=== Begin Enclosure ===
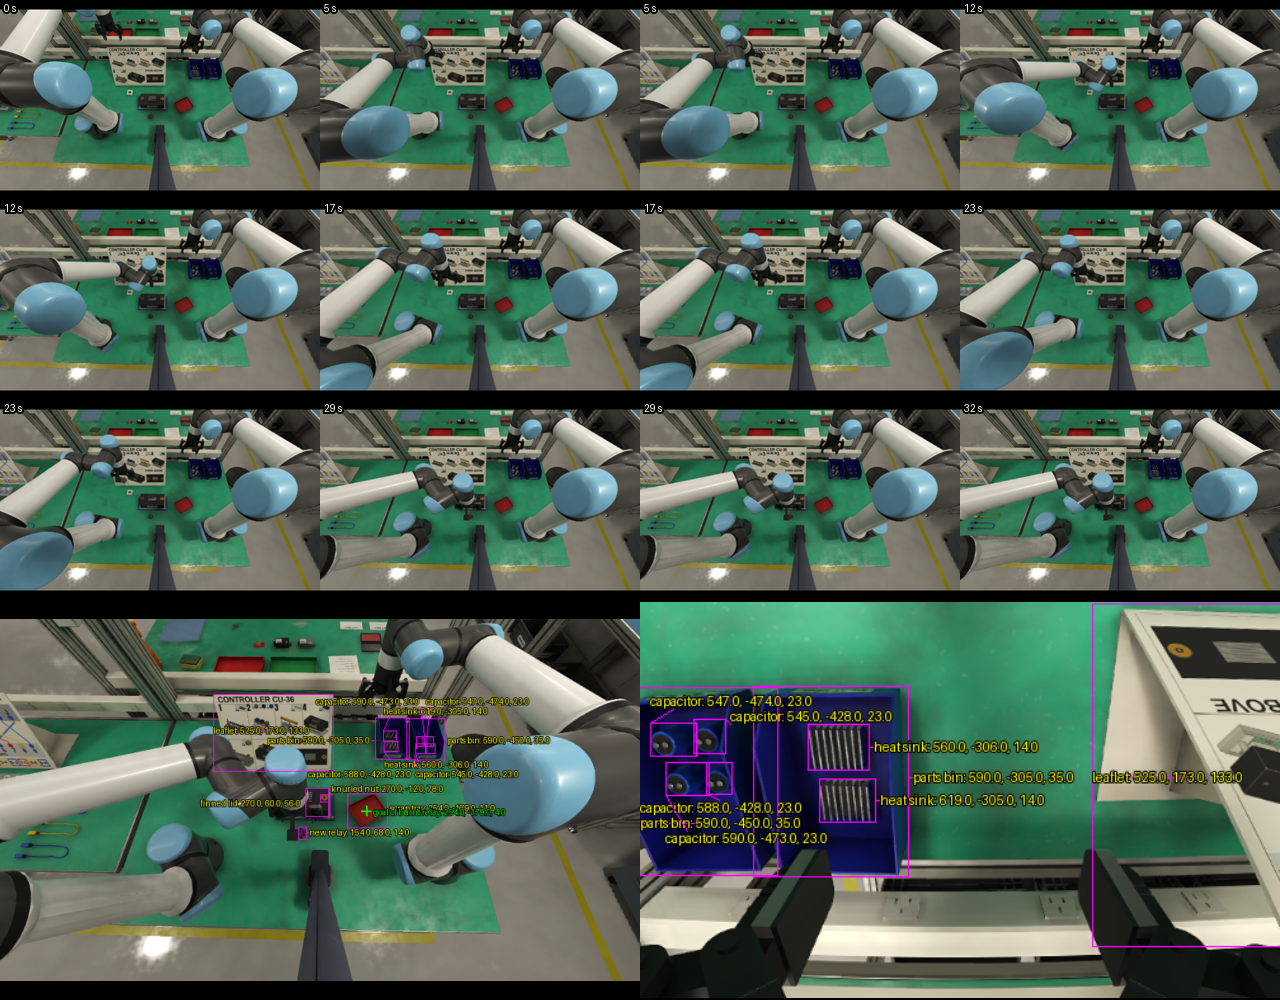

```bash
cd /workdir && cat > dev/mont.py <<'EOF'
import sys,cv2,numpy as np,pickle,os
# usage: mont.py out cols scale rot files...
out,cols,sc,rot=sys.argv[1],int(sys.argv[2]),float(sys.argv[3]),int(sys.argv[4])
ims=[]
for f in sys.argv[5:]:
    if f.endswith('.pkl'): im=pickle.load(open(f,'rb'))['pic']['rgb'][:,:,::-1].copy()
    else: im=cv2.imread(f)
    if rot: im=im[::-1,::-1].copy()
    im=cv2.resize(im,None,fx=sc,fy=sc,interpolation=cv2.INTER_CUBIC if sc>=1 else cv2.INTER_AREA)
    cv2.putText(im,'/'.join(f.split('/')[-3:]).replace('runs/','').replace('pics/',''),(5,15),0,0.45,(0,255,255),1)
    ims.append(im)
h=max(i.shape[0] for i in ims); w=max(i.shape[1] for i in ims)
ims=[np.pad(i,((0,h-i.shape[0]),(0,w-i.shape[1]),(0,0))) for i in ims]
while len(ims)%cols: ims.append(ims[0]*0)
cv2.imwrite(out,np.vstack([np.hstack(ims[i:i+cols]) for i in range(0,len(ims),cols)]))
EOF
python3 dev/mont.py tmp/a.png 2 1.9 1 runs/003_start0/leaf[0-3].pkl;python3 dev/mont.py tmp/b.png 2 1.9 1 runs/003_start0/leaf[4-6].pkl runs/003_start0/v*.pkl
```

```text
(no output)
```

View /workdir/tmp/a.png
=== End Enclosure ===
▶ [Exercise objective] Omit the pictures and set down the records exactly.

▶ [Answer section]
```bash
cd /workdir && cat > dev/mont.py <<'EOF'
import sys,cv2,numpy as np,pickle,os
# usage: mont.py out cols scale rot files...
out,cols,sc,rot=sys.argv[1],int(sys.argv[2]),float(sys.argv[3]),int(sys.argv[4])
ims=[]
for f in sys.argv[5:]:
    if f.endswith('.pkl'): im=pickle.load(open(f,'rb'))['pic']['rgb'][:,:,::-1].copy()
    else: im=cv2.imread(f)
    if rot: im=im[::-1,::-1].copy()
    im=cv2.resize(im,None,fx=sc,fy=sc,interpolation=cv2.INTER_CUBIC if sc>=1 else cv2.INTER_AREA)
    cv2.putText(im,'/'.join(f.split('/')[-3:]).replace('runs/','').replace('pics/',''),(5,15),0,0.45,(0,255,255),1)
    ims.append(im)
h=max(i.shape[0] for i in ims); w=max(i.shape[1] for i in ims)
ims=[np.pad(i,((0,h-i.shape[0]),(0,w-i.shape[1]),(0,0))) for i in ims]
while len(ims)%cols: ims.append(ims[0]*0)
cv2.imwrite(out,np.vstack([np.hstack(ims[i:i+cols]) for i in range(0,len(ims),cols)]))
EOF
python3 dev/mont.py tmp/a.png 2 1.9 1 runs/003_start0/leaf[0-3].pkl;python3 dev/mont.py tmp/b.png 2 1.9 1 runs/003_start0/leaf[4-6].pkl runs/003_start0/v*.pkl
```

```text
(no output)
```

View /workdir/tmp/a.png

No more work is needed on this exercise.